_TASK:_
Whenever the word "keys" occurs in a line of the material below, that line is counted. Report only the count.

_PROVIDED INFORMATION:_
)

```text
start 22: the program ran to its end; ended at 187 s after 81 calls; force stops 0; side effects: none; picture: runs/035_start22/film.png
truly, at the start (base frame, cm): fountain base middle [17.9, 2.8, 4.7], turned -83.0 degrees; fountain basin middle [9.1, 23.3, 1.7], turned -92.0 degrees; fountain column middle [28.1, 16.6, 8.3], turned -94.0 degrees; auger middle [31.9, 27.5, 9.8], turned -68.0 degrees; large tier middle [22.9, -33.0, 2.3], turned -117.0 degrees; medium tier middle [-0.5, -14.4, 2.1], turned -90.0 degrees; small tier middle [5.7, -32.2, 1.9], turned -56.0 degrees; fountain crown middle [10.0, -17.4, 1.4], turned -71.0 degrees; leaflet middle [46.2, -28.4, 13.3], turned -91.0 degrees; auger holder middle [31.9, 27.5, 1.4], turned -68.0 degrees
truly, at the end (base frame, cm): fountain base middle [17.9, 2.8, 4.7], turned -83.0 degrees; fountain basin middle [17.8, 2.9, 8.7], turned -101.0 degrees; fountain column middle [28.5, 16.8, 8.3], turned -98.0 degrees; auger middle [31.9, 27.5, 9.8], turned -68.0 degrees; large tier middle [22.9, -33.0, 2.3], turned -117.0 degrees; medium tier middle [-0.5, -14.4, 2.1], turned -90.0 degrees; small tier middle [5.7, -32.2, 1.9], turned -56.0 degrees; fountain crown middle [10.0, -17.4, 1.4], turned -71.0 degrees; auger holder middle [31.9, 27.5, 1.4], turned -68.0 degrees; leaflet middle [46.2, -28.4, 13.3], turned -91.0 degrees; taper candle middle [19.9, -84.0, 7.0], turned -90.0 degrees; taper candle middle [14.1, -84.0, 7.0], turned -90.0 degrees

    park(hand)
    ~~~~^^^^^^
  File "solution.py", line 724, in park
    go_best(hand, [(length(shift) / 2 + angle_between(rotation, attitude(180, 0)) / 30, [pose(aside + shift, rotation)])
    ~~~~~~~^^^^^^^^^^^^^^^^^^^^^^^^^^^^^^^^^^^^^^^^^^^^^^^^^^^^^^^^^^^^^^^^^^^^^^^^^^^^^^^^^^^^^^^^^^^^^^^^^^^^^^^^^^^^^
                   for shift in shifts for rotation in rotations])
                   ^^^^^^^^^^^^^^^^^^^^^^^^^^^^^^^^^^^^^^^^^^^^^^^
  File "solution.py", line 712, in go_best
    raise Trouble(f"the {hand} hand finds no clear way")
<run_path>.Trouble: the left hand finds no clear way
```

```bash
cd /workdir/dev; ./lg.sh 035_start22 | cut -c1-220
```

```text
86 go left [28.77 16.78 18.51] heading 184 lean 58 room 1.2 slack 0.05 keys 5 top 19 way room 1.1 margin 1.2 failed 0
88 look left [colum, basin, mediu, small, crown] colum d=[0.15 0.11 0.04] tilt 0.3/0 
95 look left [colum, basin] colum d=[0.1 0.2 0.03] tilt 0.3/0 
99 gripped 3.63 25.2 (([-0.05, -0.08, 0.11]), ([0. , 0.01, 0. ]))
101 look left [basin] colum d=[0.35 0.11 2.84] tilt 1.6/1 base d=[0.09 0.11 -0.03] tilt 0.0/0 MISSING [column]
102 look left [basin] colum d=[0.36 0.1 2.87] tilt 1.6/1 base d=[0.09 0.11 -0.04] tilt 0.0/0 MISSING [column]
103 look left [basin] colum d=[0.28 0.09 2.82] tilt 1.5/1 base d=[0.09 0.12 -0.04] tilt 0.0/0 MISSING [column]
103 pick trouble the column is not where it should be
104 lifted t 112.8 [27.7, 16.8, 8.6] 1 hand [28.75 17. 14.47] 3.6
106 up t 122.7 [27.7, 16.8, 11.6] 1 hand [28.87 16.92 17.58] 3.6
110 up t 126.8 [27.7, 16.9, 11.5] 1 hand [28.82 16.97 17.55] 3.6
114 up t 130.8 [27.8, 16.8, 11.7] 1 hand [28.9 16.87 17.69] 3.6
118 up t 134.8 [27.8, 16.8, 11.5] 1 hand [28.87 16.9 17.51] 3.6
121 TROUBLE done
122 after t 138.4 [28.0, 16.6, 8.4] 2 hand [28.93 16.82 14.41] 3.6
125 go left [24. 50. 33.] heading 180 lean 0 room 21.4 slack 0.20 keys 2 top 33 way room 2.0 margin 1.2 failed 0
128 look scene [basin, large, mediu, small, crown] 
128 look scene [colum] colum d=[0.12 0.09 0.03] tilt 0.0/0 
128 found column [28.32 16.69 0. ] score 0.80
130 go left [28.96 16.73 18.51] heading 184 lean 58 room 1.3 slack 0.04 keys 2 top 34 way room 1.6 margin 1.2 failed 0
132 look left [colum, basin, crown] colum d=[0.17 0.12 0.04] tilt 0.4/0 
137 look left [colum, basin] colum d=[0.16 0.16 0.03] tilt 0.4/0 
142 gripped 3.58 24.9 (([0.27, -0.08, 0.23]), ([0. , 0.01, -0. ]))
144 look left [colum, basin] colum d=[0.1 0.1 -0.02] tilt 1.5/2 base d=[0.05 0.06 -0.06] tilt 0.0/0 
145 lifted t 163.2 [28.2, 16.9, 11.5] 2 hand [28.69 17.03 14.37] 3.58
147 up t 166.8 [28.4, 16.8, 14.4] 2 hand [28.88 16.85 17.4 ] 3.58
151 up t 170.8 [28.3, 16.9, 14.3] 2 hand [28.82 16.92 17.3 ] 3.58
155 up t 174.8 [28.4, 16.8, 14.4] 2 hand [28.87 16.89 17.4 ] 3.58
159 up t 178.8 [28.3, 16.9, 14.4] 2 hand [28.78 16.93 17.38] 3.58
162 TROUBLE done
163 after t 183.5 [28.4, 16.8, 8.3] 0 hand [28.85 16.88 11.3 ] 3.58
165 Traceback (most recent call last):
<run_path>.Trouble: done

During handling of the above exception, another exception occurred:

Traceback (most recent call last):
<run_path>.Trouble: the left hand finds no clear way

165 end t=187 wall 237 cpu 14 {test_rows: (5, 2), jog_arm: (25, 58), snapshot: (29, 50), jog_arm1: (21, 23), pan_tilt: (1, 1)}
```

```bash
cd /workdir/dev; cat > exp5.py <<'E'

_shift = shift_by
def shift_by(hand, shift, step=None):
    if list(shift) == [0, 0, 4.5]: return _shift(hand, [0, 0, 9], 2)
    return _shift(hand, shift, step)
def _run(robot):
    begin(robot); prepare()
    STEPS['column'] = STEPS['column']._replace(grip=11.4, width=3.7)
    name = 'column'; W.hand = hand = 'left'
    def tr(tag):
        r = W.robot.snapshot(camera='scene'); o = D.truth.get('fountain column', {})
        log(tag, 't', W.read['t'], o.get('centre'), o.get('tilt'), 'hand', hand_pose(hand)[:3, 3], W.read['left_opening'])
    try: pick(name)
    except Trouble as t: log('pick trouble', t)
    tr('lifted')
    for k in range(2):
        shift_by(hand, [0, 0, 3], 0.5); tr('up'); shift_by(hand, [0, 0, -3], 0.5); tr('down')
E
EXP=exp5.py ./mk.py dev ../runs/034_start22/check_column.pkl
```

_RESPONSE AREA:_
3